As developers write the passing tests to identify what the code should do, the QA group can run and confirm the output of the tests for what is desired. This takes care of the rote mundane testing tasks. The QA group can then spend their time looking for more fringe test cases, such as buffer overflows that the developers might have overlooked. They can give this feedback back to the developers to correct as part of the development cycle and add to test suite.
As a developer releases to the DEV environment, using continuous integration tools such as Travis can run the tests automatically. This again streamlines the job of QA and once satisfied, the test suite can be turned over to the DEVOPs group to run the tests after the updated code is pushed to the production environment to ensure it is functioning as desired.
In production, it’s not enough to say that the product is up and has a heartbeat, we want to know if the production services are functioning the way the developer intended. Since microservices could be connected to different applications on the backend, such as databases other APIs, we want to be notified when those services are not available or returning the desired data.
When we run our tests (we are using mocha for our testing here, but this functions like other tools), if the tool encounters an error condition it will return a non-zero return code. We can use this fact to wrap the call to the tests in a script.
Figure 10. Monitoring
Figure 10 shows a sample script wrapping the call to the tests. In the highlighted area, we specify which environment we want to test and run the command capturing both standard output (
stdout) and standard error (
stderr) to a file called
output_file. As we also want to ensure the services are responding in a timely manner, we also specify a timeout value. This will cause an error if any one test exceeds the timeout threshold.

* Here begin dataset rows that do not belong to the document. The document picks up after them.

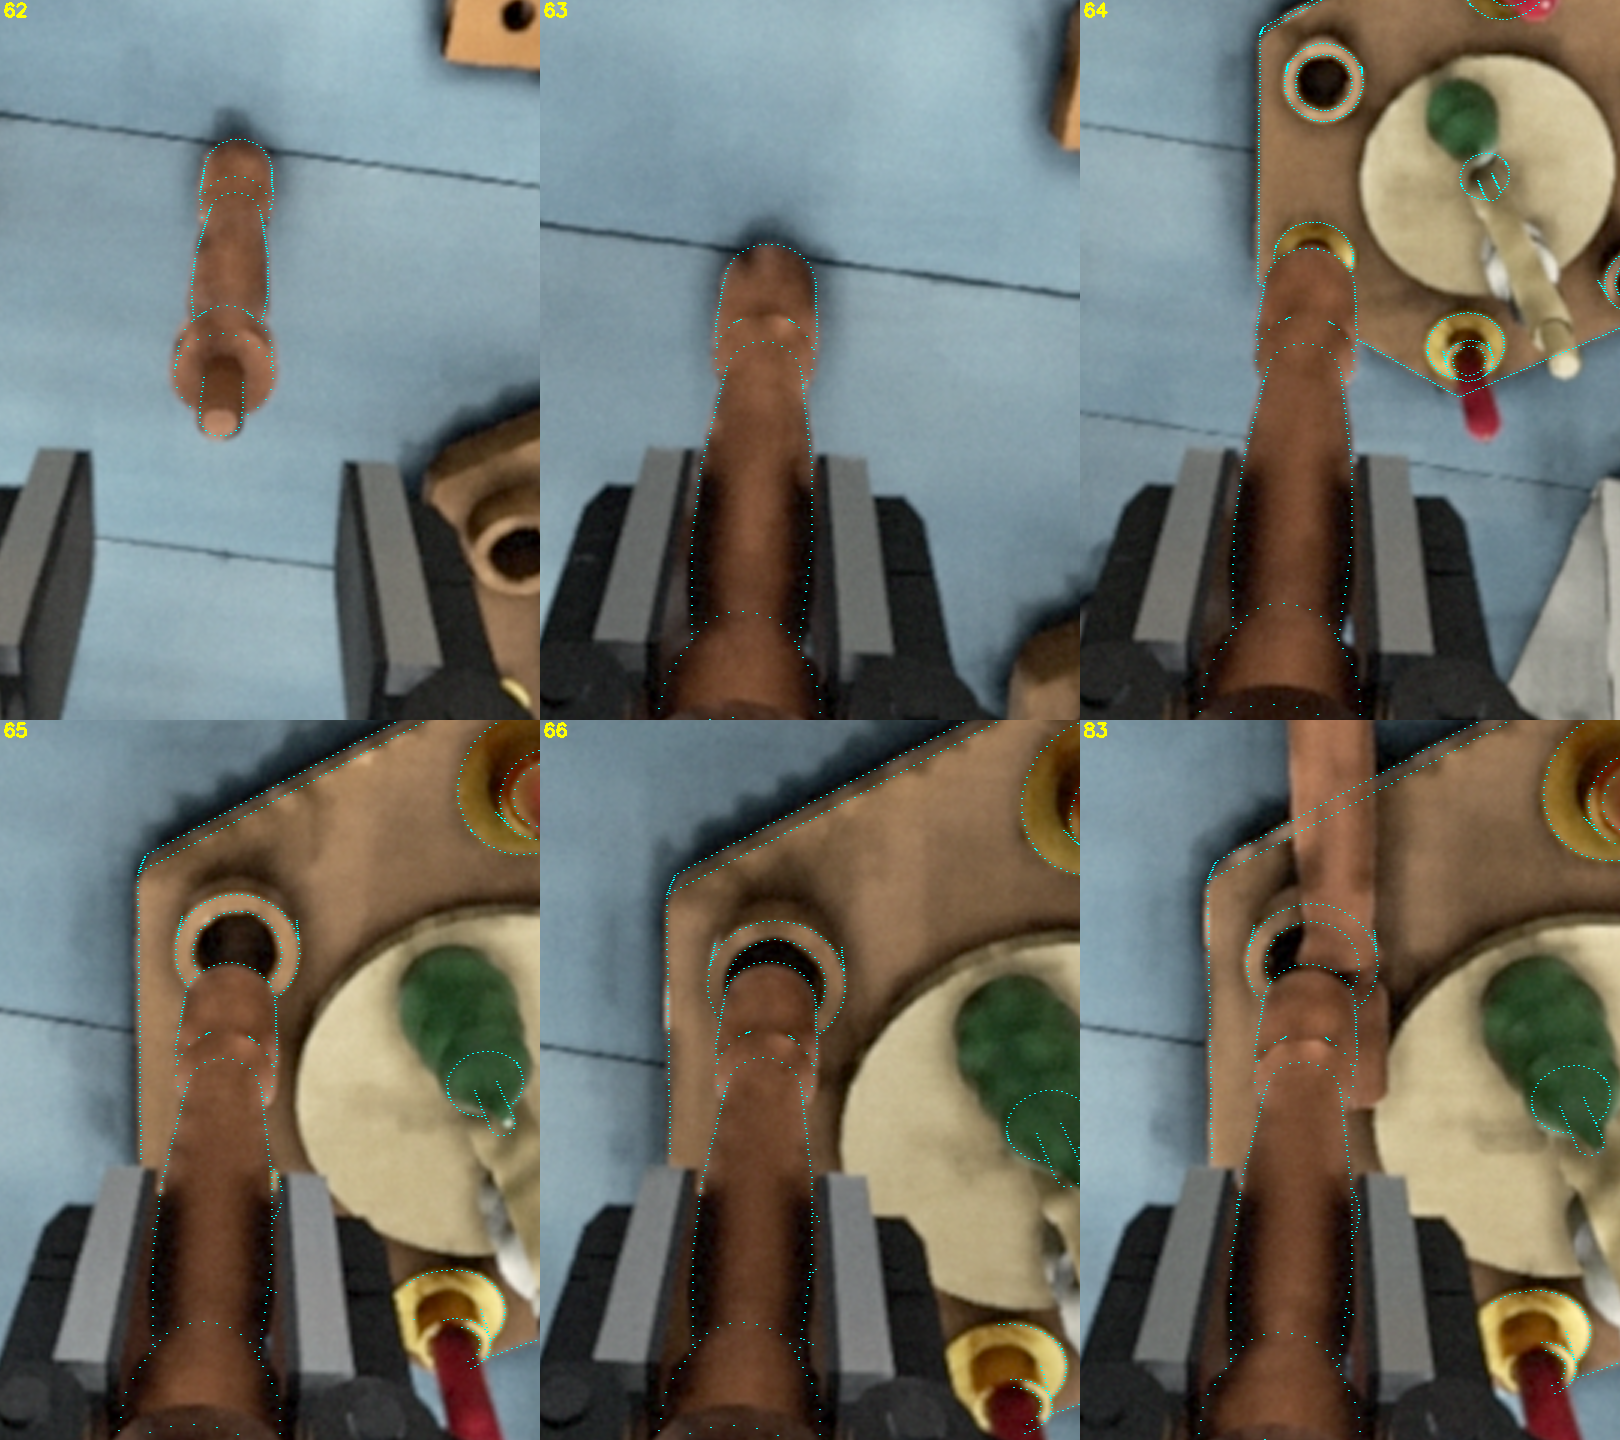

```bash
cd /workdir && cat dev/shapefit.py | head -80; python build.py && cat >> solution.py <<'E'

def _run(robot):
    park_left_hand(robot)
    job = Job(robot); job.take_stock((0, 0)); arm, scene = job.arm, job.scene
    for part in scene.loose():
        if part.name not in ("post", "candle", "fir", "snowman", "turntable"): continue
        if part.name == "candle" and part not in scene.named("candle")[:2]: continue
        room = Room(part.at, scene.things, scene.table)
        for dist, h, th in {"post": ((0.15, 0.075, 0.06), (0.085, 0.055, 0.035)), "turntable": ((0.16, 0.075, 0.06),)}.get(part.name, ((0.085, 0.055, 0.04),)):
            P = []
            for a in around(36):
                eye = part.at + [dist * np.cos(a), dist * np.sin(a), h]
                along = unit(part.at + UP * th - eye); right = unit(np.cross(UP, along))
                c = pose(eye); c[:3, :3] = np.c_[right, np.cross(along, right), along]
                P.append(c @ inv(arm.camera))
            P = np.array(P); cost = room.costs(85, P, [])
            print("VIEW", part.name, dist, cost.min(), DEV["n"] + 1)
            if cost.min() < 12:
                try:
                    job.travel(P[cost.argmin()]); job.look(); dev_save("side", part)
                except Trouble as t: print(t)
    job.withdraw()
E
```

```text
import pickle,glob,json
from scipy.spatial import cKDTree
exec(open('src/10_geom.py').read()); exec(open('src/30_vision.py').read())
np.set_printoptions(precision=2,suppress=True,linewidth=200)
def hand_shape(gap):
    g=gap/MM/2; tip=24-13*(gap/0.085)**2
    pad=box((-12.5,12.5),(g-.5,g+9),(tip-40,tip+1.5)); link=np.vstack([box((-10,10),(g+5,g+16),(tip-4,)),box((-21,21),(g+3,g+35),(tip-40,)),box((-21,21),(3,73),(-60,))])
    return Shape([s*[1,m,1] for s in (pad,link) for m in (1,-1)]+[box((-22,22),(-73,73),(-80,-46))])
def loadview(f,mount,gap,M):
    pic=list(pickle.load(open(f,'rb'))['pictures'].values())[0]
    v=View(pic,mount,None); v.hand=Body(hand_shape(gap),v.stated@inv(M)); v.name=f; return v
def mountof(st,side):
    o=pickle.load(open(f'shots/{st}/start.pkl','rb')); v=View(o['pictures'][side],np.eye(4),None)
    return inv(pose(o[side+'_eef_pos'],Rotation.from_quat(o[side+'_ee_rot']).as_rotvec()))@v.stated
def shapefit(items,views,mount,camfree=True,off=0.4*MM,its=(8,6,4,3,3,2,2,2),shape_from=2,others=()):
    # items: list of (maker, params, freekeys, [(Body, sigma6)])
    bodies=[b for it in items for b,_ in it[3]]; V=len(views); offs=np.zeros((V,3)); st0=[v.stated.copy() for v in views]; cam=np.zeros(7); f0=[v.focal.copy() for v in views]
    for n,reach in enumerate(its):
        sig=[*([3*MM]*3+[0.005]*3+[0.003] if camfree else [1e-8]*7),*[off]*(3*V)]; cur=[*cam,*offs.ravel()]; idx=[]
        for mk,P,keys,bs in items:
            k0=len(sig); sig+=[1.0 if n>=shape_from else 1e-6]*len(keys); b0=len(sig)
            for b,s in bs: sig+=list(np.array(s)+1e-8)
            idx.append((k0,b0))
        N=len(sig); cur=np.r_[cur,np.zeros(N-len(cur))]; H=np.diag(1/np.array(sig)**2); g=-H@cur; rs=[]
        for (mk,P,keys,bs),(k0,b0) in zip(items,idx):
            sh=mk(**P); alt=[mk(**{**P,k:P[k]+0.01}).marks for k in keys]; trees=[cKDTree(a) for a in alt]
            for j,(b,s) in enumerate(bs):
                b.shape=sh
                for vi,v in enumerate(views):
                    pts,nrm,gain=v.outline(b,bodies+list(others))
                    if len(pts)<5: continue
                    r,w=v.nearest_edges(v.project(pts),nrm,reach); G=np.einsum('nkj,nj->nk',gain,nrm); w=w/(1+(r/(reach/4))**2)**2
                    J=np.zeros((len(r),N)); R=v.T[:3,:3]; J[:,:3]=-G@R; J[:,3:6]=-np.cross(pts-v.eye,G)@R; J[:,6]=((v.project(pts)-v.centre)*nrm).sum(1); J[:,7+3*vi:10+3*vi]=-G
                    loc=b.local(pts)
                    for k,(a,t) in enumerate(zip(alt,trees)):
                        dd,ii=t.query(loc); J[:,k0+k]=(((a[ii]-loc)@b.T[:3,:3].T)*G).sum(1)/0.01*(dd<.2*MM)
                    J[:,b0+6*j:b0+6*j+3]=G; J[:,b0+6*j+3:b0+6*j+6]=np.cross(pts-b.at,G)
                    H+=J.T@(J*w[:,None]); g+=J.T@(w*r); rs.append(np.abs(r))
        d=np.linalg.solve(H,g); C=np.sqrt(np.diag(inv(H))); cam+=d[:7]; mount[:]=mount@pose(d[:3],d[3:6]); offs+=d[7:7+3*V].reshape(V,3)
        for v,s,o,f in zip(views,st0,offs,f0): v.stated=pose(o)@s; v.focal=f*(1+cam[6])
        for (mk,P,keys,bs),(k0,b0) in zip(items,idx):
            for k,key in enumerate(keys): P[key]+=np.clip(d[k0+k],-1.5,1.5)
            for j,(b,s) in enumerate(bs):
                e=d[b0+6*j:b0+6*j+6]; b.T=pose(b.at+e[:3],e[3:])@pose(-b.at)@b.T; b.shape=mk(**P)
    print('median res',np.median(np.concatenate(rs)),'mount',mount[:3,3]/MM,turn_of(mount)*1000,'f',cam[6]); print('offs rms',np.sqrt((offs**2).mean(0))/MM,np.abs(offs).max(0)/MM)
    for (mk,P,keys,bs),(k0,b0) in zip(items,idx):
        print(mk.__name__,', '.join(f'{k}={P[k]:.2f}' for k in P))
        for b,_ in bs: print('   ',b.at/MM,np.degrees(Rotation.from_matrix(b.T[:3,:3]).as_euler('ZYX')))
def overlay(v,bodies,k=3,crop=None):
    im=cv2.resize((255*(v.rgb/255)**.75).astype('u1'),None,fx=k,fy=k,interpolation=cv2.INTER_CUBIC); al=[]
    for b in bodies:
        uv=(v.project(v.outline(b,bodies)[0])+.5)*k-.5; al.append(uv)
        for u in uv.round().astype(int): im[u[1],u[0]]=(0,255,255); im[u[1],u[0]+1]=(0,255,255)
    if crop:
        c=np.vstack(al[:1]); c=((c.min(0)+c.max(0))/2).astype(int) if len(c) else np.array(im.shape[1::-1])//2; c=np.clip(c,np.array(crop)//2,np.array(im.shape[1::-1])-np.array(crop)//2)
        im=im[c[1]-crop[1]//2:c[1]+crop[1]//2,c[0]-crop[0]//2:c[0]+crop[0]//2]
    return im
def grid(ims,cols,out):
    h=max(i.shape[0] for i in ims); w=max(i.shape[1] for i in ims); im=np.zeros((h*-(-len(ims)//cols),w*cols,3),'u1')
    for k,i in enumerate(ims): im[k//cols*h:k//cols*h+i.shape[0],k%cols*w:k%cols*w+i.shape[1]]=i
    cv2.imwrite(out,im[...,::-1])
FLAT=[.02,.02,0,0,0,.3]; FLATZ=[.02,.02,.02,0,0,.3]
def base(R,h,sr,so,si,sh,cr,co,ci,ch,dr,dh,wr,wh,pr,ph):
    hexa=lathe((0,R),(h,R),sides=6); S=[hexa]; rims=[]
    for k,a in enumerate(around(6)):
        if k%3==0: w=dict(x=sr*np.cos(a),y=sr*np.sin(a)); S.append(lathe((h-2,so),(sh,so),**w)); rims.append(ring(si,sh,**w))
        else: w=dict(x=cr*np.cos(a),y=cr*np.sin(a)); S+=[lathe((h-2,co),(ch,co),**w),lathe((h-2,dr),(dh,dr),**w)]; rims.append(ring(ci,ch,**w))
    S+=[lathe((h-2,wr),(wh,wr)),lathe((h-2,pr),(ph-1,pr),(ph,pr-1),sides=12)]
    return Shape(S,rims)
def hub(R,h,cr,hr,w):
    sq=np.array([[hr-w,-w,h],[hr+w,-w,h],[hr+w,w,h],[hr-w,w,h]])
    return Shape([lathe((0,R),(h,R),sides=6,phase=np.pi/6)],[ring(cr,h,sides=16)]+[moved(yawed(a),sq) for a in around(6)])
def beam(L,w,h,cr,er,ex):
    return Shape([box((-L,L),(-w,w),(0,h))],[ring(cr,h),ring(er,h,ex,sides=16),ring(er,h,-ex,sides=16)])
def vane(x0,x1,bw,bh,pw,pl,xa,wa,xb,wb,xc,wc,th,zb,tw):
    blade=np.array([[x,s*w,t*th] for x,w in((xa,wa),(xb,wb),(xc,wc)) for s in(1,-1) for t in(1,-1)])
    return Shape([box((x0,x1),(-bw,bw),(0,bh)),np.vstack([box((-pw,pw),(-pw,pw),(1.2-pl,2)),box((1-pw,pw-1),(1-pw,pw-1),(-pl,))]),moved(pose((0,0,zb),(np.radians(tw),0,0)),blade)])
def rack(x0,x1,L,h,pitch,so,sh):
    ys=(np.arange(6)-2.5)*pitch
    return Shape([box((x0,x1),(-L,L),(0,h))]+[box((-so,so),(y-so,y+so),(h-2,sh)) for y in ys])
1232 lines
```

Then on line 9 we check the return code for a non-zero value. If it is non-zero, meaning an error occurred, the recipient of the email will receive the output of the test including those that failed as shown above. You can add this script to a cron file to perform monitoring on a reoccurring basis.
This is extremely useful as you will get notified immediately when a test fails, when the data being returned no longer matches what you expect. By manually running the test and setting the ENV variable to the different layers of your production environment, you can identify at what layer the issue resides. You can then dig deeper by looking at the service logs for that service to identify the root cause of the error. You can even re-run the specific test in question to watch the execution in the logs real time.
Leveraging TDD can expedite development, which everyone wants. TDD allows the use of the mock data from the microservice that will unblock the front-end consumer of the data, allowing for parallel development between the two teams.
The ability to point to tests to different environments ensures each environment is functioning as it should. This allows you to pinpoint which route in which microservice is having the issue, and more specifically what return code or data isn’t matching what is expected – allowing for easier problem resolutions. Users may not be able to give the full picture of what happened when they encountered an error. You can run the entire test suite and identify the error.
Wrapping the TDD tests in a script allows for monitoring the production environment. This in turn allows us to find the problems before the users do. With Mocha we can also specify the timeout value so we can ensure the data is being returned within the specified time to provide a better user experience.